La obsesión por cuantificar lo incuantificable, por comparar lo incomparable, propia de esa programación anodina y superficial de canales como “History Channel” o “Discovery”, parece haberse extendido hasta el ámbito académico.
Por: Klaus Ziegler
En el mismo espíritu de “Los diez más”, expertos en informática de la Universidad de Indiana desarrollaron una nueva herramienta de medición, “Scholarometer”, capaz de discriminar entre las grandes luminarias a los pensadores más influyentes, sumando científicos y humanistas por igual. El primer lugar correspondió a Sigmund Freud, “el más extremo”, según la fórmula, seguido de un pososcurantista, Jaques Derrida. El tercer escaño quedó reservado para un experto en dietas y el cuarto para un gran sicólogo, Jean Piaget.

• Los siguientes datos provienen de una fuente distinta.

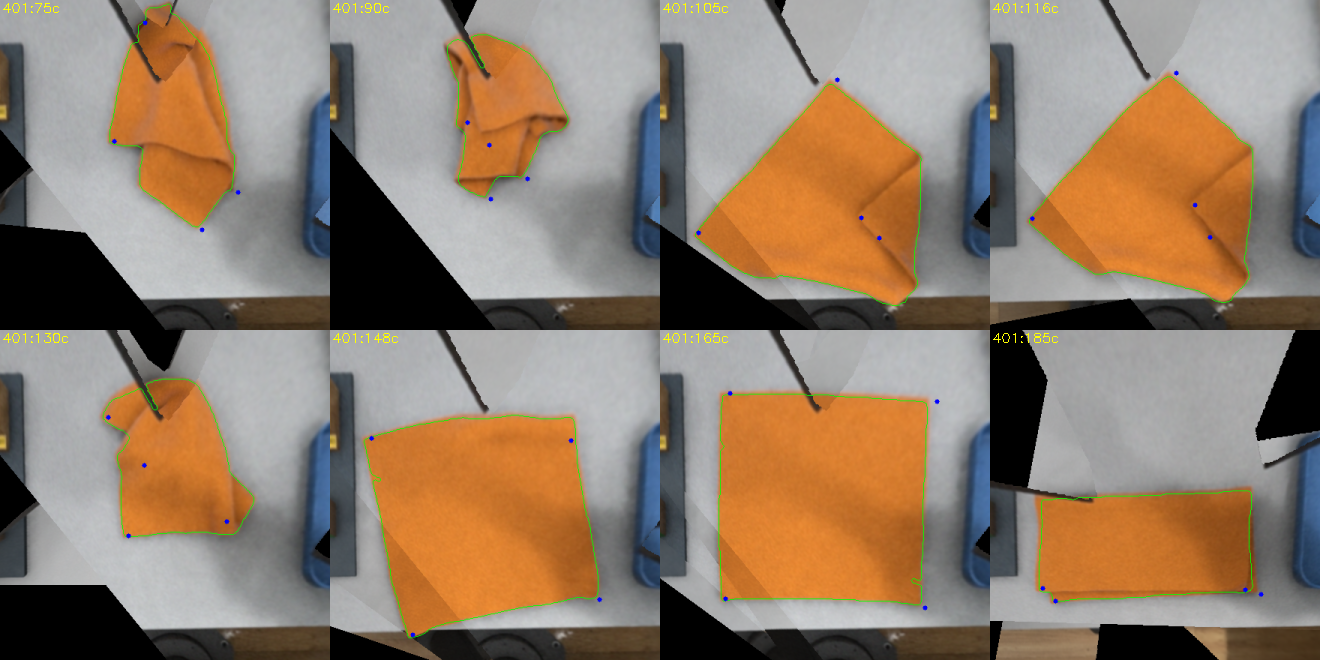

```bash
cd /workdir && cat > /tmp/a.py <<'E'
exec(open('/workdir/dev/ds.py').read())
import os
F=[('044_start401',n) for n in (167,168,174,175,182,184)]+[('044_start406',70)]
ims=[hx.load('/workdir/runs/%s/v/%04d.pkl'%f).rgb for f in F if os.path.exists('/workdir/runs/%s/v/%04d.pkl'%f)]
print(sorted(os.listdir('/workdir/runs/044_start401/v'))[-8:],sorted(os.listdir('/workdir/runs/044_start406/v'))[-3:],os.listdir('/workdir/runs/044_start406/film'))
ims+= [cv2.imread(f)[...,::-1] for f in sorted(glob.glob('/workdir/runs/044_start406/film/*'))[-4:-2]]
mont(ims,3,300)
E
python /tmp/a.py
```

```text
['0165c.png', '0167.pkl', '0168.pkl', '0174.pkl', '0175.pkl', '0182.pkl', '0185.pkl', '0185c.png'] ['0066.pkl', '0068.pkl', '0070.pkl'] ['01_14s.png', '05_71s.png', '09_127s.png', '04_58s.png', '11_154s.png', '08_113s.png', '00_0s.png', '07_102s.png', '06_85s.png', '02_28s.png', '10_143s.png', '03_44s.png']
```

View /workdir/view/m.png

Bajo la nueva métrica, Einstein no figura ni siquiera en el décimo lugar de la clasificación. Tampoco aparecen los padres de la mecánica cuántica, ni Watson ni Crick, ni ninguno de los íconos de la ciencia del siglo XX. Entre los elegidos no brillan los artífices de los antibióticos, ni los pioneros de las vacunas, ni los padres de la genética moderna. El transistor, los circuitos integrados, el computador, la internet, el láser, la resonancia magnética, los polímeros, los plásticos, los fármacos sintéticos…, todo aquello que caracteriza la ciencia y la tecnología de los últimos dos siglos palidece al lado del Complejo de Edipo, de la Teoría de los sueños, y luce bien lánguido al comparárselo con las propuestas filosóficas del vocero del deconstruccionismo.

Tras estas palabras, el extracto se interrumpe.